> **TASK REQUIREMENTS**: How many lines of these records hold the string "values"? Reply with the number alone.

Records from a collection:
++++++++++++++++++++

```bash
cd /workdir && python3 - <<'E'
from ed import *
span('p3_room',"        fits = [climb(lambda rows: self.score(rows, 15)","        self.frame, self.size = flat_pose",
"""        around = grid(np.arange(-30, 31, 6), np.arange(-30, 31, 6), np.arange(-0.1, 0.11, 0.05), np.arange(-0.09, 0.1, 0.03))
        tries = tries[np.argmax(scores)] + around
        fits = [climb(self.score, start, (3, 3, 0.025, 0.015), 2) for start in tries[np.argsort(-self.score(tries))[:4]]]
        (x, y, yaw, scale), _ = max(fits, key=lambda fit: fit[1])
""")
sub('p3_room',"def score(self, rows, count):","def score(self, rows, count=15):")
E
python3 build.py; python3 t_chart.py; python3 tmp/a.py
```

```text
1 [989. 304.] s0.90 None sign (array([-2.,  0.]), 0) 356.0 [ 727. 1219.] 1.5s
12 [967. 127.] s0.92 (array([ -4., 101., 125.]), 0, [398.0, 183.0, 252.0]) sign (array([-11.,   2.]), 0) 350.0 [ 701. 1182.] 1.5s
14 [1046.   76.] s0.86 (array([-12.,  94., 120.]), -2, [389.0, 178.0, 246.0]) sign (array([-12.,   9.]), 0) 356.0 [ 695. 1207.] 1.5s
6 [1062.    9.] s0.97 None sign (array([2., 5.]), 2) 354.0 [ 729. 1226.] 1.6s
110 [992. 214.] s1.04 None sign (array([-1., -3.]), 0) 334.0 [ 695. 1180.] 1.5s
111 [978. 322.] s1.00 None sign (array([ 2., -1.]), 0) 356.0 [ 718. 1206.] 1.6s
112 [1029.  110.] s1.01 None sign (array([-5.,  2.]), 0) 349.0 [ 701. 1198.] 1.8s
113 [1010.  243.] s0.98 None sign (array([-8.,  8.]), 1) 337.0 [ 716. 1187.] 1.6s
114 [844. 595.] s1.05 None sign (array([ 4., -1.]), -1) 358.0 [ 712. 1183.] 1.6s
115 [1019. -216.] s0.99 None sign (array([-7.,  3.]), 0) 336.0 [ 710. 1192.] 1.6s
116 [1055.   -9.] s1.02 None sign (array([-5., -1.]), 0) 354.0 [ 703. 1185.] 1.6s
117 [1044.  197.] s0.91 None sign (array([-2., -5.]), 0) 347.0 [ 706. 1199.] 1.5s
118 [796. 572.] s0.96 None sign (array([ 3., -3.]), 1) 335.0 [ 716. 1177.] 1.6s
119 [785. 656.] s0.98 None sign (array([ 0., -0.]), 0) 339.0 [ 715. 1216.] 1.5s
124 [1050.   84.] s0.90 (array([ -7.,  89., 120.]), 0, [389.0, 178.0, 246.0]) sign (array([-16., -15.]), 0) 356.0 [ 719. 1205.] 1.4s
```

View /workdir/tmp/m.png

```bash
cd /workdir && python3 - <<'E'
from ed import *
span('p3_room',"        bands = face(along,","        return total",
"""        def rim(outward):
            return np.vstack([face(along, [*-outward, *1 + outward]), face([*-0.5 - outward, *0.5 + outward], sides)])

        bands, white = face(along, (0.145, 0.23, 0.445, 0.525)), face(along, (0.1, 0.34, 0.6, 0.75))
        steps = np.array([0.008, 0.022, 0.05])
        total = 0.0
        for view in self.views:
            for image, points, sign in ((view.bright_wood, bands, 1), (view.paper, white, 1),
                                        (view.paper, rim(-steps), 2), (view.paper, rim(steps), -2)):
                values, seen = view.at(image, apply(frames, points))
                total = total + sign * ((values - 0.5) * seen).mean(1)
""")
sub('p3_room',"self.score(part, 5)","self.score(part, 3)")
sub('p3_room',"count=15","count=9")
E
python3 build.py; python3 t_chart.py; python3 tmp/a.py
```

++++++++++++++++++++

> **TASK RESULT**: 2